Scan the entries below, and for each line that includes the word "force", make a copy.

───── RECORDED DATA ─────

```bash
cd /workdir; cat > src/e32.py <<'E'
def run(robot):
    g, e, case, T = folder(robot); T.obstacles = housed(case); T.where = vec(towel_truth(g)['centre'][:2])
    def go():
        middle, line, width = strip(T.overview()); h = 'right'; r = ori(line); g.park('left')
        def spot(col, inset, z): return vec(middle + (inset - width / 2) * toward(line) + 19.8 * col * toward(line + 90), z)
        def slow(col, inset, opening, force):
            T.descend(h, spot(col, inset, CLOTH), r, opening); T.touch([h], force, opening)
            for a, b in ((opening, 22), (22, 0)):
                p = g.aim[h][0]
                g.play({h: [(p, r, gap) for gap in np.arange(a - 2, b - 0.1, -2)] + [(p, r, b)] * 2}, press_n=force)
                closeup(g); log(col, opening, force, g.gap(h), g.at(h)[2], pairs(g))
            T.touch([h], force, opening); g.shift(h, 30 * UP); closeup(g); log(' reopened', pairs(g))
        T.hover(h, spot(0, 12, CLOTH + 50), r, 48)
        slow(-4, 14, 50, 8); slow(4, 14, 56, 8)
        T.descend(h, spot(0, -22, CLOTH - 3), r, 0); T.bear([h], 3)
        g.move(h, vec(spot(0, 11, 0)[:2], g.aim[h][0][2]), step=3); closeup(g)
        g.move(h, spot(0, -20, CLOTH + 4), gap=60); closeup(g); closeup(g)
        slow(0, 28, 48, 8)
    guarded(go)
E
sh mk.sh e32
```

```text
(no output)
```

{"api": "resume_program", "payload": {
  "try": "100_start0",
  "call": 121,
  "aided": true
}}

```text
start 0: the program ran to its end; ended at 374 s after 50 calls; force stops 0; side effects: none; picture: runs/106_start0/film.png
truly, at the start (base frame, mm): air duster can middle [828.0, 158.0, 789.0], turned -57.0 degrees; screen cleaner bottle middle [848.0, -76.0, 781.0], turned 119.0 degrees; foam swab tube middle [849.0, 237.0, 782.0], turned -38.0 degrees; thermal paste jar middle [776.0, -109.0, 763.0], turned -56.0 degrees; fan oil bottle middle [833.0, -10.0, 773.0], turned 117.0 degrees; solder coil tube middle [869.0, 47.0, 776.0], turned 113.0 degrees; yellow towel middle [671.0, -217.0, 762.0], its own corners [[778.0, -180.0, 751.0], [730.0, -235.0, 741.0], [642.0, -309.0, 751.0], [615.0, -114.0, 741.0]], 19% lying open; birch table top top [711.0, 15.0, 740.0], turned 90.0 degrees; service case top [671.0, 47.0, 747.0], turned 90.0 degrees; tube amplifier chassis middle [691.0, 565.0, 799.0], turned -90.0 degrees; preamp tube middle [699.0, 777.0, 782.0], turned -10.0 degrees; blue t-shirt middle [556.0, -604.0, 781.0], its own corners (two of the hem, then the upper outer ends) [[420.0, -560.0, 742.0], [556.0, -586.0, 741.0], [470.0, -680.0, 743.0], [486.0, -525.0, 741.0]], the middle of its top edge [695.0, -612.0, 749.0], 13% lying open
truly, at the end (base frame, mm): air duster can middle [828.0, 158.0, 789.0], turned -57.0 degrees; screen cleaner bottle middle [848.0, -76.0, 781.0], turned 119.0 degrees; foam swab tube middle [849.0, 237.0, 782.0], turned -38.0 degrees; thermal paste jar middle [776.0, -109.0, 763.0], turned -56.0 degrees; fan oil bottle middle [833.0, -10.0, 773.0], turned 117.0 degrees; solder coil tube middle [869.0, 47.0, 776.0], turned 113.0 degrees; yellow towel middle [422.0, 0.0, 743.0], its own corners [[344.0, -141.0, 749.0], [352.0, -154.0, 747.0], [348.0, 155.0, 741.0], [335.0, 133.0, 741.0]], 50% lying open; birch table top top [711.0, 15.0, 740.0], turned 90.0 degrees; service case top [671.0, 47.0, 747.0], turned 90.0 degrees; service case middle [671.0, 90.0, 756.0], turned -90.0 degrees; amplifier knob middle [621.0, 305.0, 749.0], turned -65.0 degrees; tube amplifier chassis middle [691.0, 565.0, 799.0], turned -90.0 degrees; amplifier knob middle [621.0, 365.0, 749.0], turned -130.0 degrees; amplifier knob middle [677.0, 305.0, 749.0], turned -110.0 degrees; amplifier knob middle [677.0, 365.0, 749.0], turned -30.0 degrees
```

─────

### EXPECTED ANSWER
        def slow(col, inset, opening, force):
            T.descend(h, spot(col, inset, CLOTH), r, opening); T.touch([h], force, opening)
                g.play({h: [(p, r, gap) for gap in np.arange(a - 2, b - 0.1, -2)] + [(p, r, b)] * 2}, press_n=force)
                closeup(g); log(col, opening, force, g.gap(h), g.at(h)[2], pairs(g))
            T.touch([h], force, opening); g.shift(h, 30 * UP); closeup(g); log(' reopened', pairs(g))
start 0: the program ran to its end; ended at 374 s after 50 calls; force stops 0; side effects: none; picture: runs/106_start0/film.png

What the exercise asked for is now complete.